Yes, we know. It’s complicated. Science writer John Horgan might have expected some pushback from his advice to Skeptics: Bash Bigfoot less, pop science more, and he got his wish (!) via Steven Novella at Neurologica blog:
Horgan gives a very superficial analysis, in my opinion to the point of being wrong. He claims they [multiverse, string theory] are not falsifiable, therefore they are pseudoscientific, “Like astrology.” For those of you playing logical fallacy bingo, that is a false analogy. There are many problems with astrology that do not apply to string theory.
Indeed. Astrology eventually became testable* and flunked. It’s not clear that the multiverse or the computer sim universe will ever become testable.
The “non-falsifiable” criticism has been raised, numerous times, by skeptics, and the implications of this have been discussed at length. Briefly, it is true that string theory and the multiuniverse theory are not currently testable, and therefore they are not complete sciences unto themselves. But they do attempt to give insights into what the deeper realities of the physical universe might be by exploring mathematical models for internal consistency, the ability to explain what we already know, and elegance.
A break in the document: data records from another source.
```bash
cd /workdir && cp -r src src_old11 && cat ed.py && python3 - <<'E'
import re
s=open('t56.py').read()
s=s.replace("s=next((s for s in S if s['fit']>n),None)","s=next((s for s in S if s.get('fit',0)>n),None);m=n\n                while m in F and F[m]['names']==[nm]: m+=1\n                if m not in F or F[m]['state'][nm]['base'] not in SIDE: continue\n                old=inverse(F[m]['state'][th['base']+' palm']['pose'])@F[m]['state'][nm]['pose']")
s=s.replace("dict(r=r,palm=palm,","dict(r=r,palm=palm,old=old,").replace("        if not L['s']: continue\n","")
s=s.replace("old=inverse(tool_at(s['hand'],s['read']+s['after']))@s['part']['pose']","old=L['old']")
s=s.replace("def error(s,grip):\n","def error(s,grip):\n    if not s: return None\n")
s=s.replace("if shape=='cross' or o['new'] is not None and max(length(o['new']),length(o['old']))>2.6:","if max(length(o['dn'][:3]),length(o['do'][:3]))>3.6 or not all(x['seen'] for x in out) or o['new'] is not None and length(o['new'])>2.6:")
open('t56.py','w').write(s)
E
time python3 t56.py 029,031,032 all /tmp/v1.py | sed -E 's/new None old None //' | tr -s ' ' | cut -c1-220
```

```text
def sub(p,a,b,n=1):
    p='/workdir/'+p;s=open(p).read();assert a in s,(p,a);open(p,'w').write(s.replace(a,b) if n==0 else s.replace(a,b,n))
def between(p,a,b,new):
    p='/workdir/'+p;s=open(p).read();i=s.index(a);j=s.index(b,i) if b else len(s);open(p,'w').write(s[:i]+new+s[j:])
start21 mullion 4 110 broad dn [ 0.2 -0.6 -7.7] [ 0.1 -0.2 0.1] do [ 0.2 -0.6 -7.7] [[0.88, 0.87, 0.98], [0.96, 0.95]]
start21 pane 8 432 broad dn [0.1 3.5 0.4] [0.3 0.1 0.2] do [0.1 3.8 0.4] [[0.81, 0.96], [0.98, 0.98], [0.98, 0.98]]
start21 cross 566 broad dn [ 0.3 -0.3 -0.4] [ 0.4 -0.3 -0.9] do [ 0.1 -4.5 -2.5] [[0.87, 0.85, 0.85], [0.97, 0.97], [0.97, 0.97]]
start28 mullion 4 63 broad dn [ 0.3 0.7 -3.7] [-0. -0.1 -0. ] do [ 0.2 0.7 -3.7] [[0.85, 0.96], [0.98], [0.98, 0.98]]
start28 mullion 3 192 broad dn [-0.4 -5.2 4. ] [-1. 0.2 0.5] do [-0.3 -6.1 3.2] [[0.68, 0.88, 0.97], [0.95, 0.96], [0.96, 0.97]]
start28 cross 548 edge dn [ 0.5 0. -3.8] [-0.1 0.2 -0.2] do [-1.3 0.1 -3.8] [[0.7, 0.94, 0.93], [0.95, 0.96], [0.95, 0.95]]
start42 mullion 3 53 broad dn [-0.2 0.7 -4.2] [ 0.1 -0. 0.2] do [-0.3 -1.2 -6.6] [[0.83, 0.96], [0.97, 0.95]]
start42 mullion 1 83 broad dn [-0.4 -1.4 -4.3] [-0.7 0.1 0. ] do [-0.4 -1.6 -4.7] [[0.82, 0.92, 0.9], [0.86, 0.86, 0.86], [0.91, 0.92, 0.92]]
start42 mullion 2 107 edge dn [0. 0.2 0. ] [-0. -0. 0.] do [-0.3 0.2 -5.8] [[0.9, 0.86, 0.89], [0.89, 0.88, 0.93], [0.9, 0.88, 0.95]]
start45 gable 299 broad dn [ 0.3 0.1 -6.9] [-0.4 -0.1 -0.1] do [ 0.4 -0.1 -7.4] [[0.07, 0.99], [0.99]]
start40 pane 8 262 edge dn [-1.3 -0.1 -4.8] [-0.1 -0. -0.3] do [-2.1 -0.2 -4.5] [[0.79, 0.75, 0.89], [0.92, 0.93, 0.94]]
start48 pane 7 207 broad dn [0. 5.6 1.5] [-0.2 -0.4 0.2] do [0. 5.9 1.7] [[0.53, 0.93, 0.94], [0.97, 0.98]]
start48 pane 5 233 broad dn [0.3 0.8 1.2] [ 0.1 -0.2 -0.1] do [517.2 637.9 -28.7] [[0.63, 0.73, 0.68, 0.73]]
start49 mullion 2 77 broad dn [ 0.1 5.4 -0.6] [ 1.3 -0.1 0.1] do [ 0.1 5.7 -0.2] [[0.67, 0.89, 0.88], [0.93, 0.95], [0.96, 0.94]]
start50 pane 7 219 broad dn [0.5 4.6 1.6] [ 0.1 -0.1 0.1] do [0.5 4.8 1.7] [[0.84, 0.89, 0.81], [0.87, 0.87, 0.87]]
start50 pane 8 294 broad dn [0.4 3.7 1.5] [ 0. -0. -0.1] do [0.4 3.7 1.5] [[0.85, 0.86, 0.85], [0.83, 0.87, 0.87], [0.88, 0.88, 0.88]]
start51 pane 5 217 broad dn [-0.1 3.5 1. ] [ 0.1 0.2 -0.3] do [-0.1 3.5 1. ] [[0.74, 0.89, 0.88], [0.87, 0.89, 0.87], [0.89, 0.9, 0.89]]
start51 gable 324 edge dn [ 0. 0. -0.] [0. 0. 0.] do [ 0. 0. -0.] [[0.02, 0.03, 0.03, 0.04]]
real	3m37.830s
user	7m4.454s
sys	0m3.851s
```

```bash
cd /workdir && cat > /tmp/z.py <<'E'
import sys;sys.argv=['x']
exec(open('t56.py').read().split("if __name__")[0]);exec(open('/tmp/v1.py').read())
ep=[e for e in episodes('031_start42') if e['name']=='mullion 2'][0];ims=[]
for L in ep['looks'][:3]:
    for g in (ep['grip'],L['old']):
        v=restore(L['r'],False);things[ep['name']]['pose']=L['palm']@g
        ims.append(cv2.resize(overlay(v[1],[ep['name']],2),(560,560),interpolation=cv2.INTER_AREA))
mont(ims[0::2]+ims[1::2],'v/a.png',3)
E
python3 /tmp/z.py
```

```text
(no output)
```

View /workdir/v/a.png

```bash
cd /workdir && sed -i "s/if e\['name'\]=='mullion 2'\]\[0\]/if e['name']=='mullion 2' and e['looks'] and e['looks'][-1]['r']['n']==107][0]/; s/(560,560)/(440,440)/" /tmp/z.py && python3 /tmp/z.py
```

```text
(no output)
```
If they are not evidence-based and testable, they are not sciences. It is that simple. How did this ever even become a discussion anyway?
They will ultimately come to nothing if we cannot find some way to test them, but that does not mean they serve no purpose now. More.
The trouble is, they do indeed serve a purpose. They keep a high level of evidence-free naturalist nonsense flowing through the sciences, while subtly importing from the top down a new value system that privileges naturalism over evidence. Maybe some like it that way.
* Apart from astronomy issues, astrology must be difficult to test when everyone believes it. We might then act as if it were true, thus making it seem true.
For example. If kings are told that a certain conjunction of signs means that kings go to war, they might declare war to give themselves an edge on what they believe other kings will do. Real life experimental disconfirmation would hardly be easy… It’s a wonder it ever happened!
See also: Stop presses: “Moral molecule” another pop science scam Why not wait till findings have been replicated? Oh, wait … there’d be much more trustworthy science, sure, but far less of it overall.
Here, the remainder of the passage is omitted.